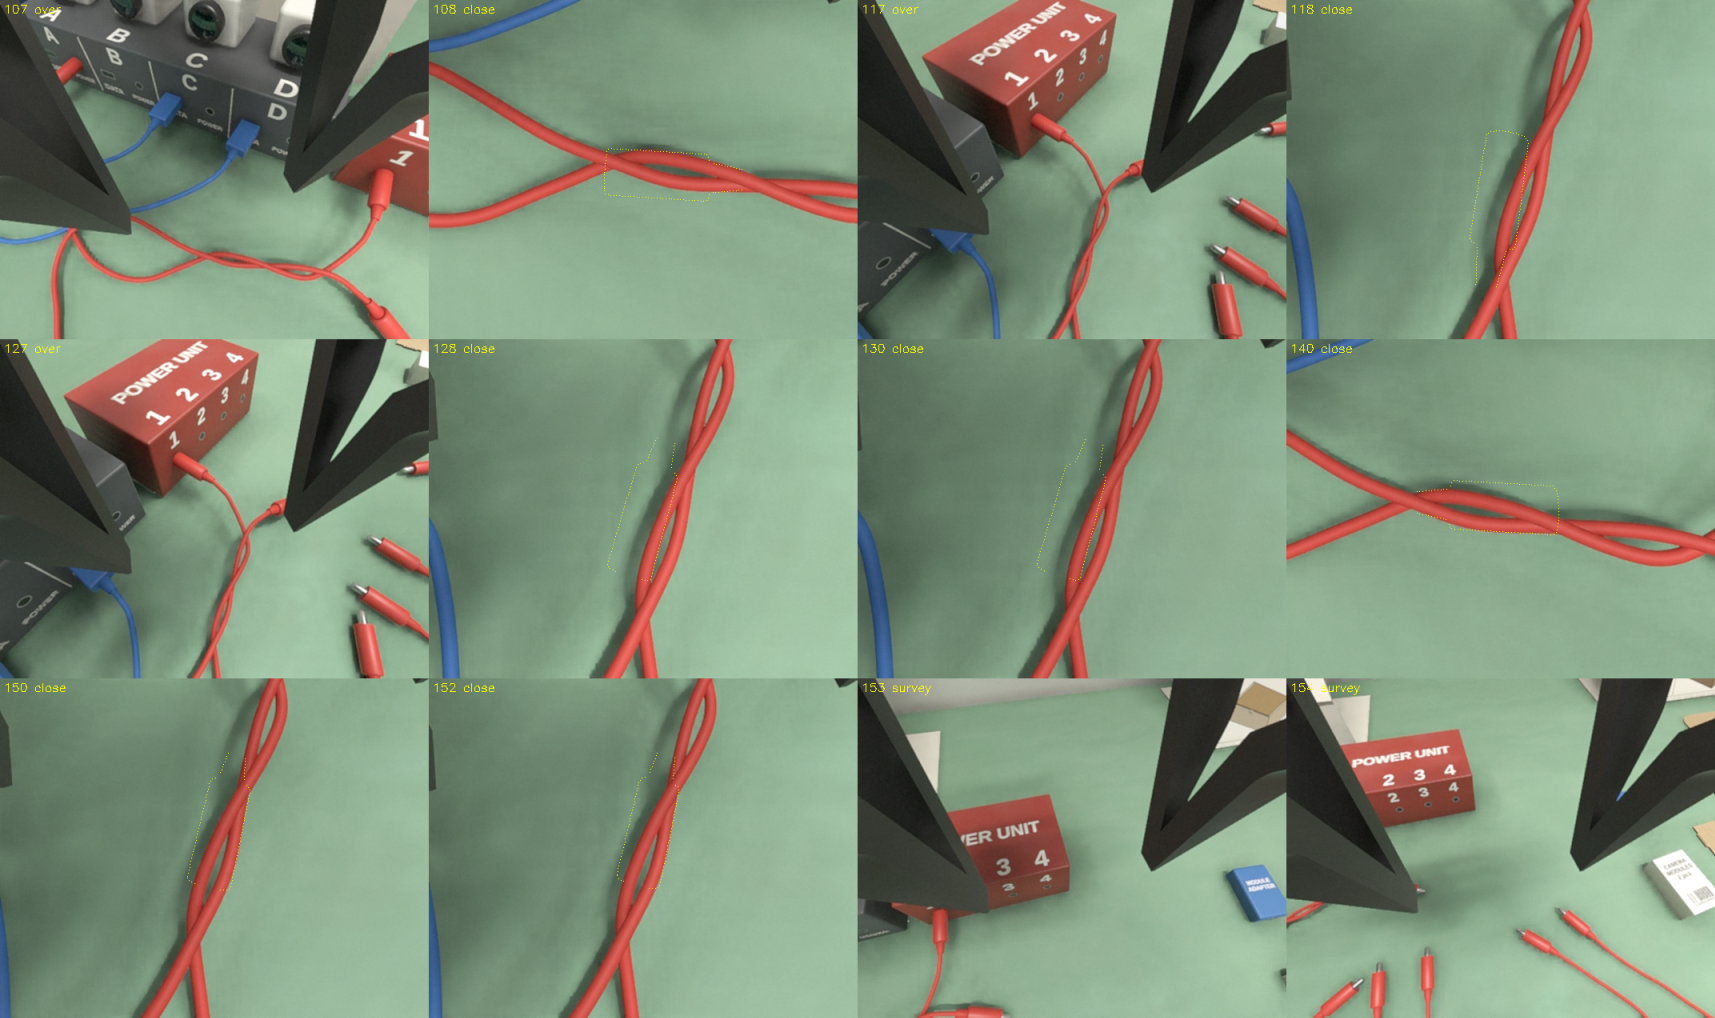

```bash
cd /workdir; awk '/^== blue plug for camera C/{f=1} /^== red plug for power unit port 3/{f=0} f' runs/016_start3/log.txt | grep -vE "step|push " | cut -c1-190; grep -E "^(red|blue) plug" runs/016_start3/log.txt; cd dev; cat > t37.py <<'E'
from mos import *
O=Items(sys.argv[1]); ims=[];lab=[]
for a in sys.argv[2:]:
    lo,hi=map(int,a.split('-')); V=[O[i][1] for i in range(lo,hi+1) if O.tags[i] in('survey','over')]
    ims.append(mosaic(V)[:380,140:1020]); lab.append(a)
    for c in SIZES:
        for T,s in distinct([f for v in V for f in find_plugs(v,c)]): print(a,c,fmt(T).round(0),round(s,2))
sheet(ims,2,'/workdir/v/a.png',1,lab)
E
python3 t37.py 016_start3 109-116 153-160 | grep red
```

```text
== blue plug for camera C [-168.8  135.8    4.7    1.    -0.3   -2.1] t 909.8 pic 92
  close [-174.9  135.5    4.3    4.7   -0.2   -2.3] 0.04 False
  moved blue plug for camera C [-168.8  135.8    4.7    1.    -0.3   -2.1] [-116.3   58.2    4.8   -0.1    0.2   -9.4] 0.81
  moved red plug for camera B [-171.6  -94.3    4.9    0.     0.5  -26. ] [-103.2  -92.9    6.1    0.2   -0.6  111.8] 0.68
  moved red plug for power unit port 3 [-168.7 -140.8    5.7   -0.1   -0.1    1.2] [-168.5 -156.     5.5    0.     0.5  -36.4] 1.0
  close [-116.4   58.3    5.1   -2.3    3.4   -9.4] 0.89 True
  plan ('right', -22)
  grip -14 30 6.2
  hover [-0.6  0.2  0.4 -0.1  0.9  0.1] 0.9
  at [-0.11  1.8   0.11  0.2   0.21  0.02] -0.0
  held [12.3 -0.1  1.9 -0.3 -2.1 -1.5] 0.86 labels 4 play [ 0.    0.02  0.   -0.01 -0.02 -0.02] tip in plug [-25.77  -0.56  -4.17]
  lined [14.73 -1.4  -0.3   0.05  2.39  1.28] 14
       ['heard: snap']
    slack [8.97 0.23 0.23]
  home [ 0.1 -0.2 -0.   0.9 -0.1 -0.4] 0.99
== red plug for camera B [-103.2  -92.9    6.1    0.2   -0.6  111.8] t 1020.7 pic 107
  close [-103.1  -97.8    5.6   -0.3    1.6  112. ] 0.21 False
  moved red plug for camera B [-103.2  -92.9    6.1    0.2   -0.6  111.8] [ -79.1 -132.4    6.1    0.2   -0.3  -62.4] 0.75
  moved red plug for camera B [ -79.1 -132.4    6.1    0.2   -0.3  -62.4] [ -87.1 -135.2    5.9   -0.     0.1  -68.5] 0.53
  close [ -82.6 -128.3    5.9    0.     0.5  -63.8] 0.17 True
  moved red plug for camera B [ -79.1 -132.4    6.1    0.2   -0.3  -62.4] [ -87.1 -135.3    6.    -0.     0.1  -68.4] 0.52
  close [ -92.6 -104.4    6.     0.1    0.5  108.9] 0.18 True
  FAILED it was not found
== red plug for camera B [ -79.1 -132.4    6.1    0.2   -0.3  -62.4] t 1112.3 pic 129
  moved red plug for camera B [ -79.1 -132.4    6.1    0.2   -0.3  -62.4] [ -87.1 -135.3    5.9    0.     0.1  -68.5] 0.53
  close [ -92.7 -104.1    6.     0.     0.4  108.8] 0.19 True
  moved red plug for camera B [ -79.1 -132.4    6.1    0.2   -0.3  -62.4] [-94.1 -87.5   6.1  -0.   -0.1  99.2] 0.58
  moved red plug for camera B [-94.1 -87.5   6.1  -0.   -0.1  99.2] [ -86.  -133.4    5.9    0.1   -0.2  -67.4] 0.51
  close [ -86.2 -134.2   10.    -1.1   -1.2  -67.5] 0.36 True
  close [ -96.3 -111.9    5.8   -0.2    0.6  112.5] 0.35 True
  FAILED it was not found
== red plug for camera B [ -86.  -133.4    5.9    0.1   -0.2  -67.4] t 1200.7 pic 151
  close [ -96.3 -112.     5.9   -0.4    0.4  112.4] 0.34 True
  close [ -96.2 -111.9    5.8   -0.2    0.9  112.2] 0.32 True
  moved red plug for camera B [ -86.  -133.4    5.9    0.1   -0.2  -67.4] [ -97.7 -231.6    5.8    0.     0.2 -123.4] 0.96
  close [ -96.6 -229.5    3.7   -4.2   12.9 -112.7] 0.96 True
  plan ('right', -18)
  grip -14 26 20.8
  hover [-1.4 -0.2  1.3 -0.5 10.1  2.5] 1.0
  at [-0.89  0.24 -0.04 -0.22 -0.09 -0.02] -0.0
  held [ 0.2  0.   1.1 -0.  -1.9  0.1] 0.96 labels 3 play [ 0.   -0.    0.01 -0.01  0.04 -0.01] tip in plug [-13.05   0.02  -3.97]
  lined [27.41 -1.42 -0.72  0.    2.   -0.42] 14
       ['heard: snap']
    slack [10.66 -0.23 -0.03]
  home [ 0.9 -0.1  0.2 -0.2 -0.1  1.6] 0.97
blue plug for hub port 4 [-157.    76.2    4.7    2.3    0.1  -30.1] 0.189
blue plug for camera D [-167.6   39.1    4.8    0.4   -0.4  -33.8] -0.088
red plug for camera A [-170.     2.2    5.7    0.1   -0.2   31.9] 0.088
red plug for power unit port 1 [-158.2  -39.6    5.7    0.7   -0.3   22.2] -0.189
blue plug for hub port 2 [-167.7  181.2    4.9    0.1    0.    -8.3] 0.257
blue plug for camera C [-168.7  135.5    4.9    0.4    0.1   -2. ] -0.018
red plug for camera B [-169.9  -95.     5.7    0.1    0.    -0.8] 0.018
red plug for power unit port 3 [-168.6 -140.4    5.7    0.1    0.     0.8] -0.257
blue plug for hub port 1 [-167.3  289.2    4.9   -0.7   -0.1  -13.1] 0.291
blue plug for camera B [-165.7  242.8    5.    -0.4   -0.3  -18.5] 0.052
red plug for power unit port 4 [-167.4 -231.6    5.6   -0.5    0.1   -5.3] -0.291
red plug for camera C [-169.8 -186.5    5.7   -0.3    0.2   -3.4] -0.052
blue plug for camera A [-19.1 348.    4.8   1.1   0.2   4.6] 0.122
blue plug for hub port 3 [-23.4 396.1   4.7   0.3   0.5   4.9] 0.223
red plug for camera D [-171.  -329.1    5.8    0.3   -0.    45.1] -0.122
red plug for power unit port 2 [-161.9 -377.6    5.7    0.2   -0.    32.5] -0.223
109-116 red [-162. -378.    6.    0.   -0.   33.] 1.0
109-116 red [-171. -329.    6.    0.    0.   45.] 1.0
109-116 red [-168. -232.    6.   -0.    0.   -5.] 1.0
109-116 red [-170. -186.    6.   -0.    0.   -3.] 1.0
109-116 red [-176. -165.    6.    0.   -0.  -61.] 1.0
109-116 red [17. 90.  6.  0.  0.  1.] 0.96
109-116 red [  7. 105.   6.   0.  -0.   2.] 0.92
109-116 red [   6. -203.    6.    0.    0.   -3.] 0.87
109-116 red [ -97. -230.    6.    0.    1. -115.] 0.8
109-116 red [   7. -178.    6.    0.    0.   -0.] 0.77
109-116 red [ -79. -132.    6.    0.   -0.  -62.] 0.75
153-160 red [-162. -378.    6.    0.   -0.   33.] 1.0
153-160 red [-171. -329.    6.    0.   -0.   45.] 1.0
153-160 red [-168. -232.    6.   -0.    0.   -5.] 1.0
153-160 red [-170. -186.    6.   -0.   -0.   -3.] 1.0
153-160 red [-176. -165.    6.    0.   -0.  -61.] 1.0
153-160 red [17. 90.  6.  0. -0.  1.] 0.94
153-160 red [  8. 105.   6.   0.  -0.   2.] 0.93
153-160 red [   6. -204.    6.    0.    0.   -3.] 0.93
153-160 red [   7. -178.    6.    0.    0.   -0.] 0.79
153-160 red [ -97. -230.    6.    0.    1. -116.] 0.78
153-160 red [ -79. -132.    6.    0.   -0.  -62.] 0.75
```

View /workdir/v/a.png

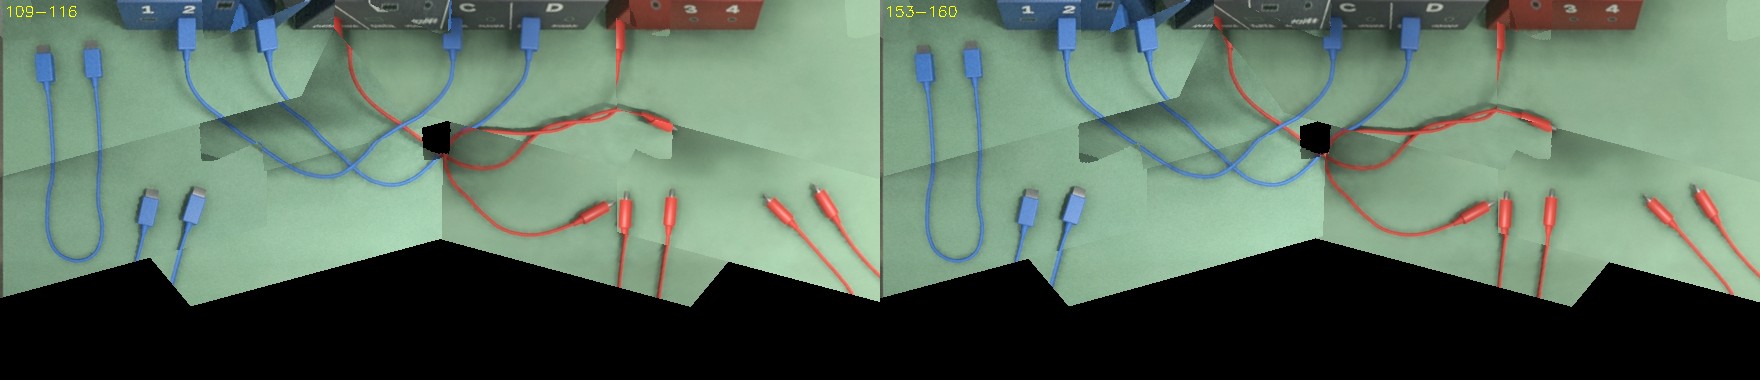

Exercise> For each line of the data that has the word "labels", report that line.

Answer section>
  held [12.3 -0.1  1.9 -0.3 -2.1 -1.5] 0.86 labels 4 play [ 0.    0.02  0.   -0.01 -0.02 -0.02] tip in plug [-25.77  -0.56  -4.17]
  held [ 0.2  0.   1.1 -0.  -1.9  0.1] 0.96 labels 3 play [ 0.   -0.    0.01 -0.01  0.04 -0.01] tip in plug [-13.05   0.02  -3.97]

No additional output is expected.